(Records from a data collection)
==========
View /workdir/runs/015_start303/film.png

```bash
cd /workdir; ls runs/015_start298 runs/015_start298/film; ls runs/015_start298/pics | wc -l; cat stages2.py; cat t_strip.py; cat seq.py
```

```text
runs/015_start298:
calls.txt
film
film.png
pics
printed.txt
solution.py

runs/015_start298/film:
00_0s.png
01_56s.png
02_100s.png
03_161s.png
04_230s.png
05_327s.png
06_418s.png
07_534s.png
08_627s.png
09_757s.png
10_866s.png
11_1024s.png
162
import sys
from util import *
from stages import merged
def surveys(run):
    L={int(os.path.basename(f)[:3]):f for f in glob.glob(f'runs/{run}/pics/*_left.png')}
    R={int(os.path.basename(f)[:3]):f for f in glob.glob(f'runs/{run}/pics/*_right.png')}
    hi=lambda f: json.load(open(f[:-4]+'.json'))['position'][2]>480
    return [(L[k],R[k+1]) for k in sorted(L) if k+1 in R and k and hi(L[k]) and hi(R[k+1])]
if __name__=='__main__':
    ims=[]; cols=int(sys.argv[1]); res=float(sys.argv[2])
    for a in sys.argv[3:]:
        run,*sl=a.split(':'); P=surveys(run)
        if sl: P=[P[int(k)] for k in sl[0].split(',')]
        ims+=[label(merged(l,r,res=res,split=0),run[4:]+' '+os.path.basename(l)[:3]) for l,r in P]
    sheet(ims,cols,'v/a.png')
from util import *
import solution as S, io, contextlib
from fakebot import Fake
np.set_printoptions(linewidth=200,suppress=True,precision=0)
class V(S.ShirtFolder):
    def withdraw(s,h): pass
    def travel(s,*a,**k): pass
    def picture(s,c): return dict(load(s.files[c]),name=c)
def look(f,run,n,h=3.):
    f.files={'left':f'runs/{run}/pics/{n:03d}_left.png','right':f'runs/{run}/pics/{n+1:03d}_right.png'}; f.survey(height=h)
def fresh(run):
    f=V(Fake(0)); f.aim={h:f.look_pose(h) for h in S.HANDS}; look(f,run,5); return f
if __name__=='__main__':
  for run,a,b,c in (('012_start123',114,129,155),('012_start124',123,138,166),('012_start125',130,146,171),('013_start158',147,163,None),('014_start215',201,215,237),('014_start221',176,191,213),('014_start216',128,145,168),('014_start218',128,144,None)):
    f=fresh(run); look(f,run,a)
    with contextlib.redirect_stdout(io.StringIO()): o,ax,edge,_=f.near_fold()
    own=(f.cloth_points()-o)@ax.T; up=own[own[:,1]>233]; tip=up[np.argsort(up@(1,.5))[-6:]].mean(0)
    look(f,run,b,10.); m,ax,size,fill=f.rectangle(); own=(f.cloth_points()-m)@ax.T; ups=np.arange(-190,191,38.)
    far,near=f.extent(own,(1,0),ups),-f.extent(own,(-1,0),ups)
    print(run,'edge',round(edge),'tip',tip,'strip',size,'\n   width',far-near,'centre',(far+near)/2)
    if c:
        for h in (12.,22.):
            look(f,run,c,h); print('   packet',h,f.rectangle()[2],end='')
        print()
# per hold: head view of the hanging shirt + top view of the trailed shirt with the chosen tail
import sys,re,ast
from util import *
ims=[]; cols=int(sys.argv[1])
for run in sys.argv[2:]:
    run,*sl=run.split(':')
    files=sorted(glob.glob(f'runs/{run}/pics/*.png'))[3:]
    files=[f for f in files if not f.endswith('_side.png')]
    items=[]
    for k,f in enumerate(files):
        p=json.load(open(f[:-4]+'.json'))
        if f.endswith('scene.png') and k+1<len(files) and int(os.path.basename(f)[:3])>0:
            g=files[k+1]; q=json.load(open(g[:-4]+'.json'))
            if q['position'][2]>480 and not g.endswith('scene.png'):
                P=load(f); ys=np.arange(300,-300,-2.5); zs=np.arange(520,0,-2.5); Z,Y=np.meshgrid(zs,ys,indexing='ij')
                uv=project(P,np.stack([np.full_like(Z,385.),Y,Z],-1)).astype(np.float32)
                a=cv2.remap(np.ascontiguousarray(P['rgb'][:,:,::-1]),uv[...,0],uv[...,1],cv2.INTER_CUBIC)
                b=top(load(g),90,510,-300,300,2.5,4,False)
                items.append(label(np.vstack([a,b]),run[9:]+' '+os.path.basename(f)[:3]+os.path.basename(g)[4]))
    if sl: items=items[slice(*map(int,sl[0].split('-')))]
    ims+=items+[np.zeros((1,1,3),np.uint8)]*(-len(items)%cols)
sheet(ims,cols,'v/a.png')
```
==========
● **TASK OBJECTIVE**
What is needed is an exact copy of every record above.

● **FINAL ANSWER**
View /workdir/runs/015_start303/film.png

```bash
cd /workdir; ls runs/015_start298 runs/015_start298/film; ls runs/015_start298/pics | wc -l; cat stages2.py; cat t_strip.py; cat seq.py
```

```text
runs/015_start298:
calls.txt
film
film.png
pics
printed.txt
solution.py

runs/015_start298/film:
00_0s.png
01_56s.png
02_100s.png
03_161s.png
04_230s.png
05_327s.png
06_418s.png
07_534s.png
08_627s.png
09_757s.png
10_866s.png
11_1024s.png
162
import sys
from util import *
from stages import merged
def surveys(run):
    L={int(os.path.basename(f)[:3]):f for f in glob.glob(f'runs/{run}/pics/*_left.png')}
    R={int(os.path.basename(f)[:3]):f for f in glob.glob(f'runs/{run}/pics/*_right.png')}
    hi=lambda f: json.load(open(f[:-4]+'.json'))['position'][2]>480
    return [(L[k],R[k+1]) for k in sorted(L) if k+1 in R and k and hi(L[k]) and hi(R[k+1])]
if __name__=='__main__':
    ims=[]; cols=int(sys.argv[1]); res=float(sys.argv[2])
    for a in sys.argv[3:]:
        run,*sl=a.split(':'); P=surveys(run)
        if sl: P=[P[int(k)] for k in sl[0].split(',')]
        ims+=[label(merged(l,r,res=res,split=0),run[4:]+' '+os.path.basename(l)[:3]) for l,r in P]
    sheet(ims,cols,'v/a.png')
from util import *
import solution as S, io, contextlib
from fakebot import Fake
np.set_printoptions(linewidth=200,suppress=True,precision=0)
class V(S.ShirtFolder):
    def withdraw(s,h): pass
    def travel(s,*a,**k): pass
    def picture(s,c): return dict(load(s.files[c]),name=c)
def look(f,run,n,h=3.):
    f.files={'left':f'runs/{run}/pics/{n:03d}_left.png','right':f'runs/{run}/pics/{n+1:03d}_right.png'}; f.survey(height=h)
def fresh(run):
    f=V(Fake(0)); f.aim={h:f.look_pose(h) for h in S.HANDS}; look(f,run,5); return f
if __name__=='__main__':
  for run,a,b,c in (('012_start123',114,129,155),('012_start124',123,138,166),('012_start125',130,146,171),('013_start158',147,163,None),('014_start215',201,215,237),('014_start221',176,191,213),('014_start216',128,145,168),('014_start218',128,144,None)):
    f=fresh(run); look(f,run,a)
    with contextlib.redirect_stdout(io.StringIO()): o,ax,edge,_=f.near_fold()
    own=(f.cloth_points()-o)@ax.T; up=own[own[:,1]>233]; tip=up[np.argsort(up@(1,.5))[-6:]].mean(0)
    look(f,run,b,10.); m,ax,size,fill=f.rectangle(); own=(f.cloth_points()-m)@ax.T; ups=np.arange(-190,191,38.)
    far,near=f.extent(own,(1,0),ups),-f.extent(own,(-1,0),ups)
    print(run,'edge',round(edge),'tip',tip,'strip',size,'\n   width',far-near,'centre',(far+near)/2)
    if c:
        for h in (12.,22.):
            look(f,run,c,h); print('   packet',h,f.rectangle()[2],end='')
        print()
# per hold: head view of the hanging shirt + top view of the trailed shirt with the chosen tail
import sys,re,ast
from util import *
ims=[]; cols=int(sys.argv[1])
for run in sys.argv[2:]:
    run,*sl=run.split(':')
    files=sorted(glob.glob(f'runs/{run}/pics/*.png'))[3:]
    files=[f for f in files if not f.endswith('_side.png')]
    items=[]
    for k,f in enumerate(files):
        p=json.load(open(f[:-4]+'.json'))
        if f.endswith('scene.png') and k+1<len(files) and int(os.path.basename(f)[:3])>0:
            g=files[k+1]; q=json.load(open(g[:-4]+'.json'))
            if q['position'][2]>480 and not g.endswith('scene.png'):
                P=load(f); ys=np.arange(300,-300,-2.5); zs=np.arange(520,0,-2.5); Z,Y=np.meshgrid(zs,ys,indexing='ij')
                uv=project(P,np.stack([np.full_like(Z,385.),Y,Z],-1)).astype(np.float32)
                a=cv2.remap(np.ascontiguousarray(P['rgb'][:,:,::-1]),uv[...,0],uv[...,1],cv2.INTER_CUBIC)
                b=top(load(g),90,510,-300,300,2.5,4,False)
                items.append(label(np.vstack([a,b]),run[9:]+' '+os.path.basename(f)[:3]+os.path.basename(g)[4]))
    if sl: items=items[slice(*map(int,sl[0].split('-')))]
    ims+=items+[np.zeros((1,1,3),np.uint8)]*(-len(items)%cols)
sheet(ims,cols,'v/a.png')
```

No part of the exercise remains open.